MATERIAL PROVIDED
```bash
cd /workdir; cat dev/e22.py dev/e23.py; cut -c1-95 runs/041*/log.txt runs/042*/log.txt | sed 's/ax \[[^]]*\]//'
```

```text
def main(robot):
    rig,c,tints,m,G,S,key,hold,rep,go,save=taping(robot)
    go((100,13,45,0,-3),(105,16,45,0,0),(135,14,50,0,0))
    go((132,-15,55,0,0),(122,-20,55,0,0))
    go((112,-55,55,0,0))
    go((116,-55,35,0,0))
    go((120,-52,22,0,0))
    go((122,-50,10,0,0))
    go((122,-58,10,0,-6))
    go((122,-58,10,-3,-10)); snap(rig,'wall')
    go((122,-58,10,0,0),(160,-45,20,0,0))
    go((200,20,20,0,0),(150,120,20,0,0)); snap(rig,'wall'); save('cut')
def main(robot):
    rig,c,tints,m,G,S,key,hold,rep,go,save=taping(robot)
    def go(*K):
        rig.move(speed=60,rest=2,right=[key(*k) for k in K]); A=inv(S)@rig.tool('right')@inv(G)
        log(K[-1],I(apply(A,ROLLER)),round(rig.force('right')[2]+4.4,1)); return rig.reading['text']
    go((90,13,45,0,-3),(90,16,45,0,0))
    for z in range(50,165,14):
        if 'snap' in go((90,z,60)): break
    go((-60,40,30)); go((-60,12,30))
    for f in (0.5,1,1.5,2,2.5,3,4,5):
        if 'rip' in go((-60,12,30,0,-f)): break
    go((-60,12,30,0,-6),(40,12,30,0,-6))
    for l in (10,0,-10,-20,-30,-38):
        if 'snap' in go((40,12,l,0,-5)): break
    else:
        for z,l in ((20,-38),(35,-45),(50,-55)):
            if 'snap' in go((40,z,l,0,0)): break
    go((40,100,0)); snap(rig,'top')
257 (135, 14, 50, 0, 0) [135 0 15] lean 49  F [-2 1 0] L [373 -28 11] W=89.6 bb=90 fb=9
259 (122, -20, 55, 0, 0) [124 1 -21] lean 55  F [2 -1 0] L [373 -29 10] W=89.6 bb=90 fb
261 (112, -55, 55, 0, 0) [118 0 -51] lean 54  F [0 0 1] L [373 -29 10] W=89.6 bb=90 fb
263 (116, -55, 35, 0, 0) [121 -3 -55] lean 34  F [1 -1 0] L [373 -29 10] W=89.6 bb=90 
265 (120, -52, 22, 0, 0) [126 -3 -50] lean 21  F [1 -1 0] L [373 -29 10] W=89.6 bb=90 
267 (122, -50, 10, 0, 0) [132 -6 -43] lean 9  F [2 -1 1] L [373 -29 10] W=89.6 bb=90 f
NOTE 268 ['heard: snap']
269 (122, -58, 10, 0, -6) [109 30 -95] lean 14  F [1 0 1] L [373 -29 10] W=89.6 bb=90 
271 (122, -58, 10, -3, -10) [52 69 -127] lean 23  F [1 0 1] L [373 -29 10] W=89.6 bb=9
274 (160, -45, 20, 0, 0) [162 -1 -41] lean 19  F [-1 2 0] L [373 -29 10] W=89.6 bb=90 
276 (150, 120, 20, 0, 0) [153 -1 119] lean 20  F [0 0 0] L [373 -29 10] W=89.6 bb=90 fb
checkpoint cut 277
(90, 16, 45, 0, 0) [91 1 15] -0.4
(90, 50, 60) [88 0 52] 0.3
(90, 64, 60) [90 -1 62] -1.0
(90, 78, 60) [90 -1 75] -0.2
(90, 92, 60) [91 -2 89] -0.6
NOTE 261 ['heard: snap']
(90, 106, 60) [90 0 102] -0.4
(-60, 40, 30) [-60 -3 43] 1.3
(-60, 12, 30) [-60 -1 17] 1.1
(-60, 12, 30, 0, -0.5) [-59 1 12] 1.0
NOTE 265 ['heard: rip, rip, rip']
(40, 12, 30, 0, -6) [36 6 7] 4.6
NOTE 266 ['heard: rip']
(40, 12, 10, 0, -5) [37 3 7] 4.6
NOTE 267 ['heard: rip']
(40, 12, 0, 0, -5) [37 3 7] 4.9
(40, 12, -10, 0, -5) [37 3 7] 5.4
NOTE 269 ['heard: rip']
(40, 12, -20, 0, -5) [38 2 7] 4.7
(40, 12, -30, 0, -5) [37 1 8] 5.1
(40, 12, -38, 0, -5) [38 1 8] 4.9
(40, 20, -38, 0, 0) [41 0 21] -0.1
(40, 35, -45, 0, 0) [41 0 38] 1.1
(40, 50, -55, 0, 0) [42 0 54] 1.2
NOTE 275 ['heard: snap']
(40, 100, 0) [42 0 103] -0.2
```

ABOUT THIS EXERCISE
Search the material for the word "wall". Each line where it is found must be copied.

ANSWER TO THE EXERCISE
    go((122,-58,10,-3,-10)); snap(rig,'wall')
    go((200,20,20,0,0),(150,120,20,0,0)); snap(rig,'wall'); save('cut')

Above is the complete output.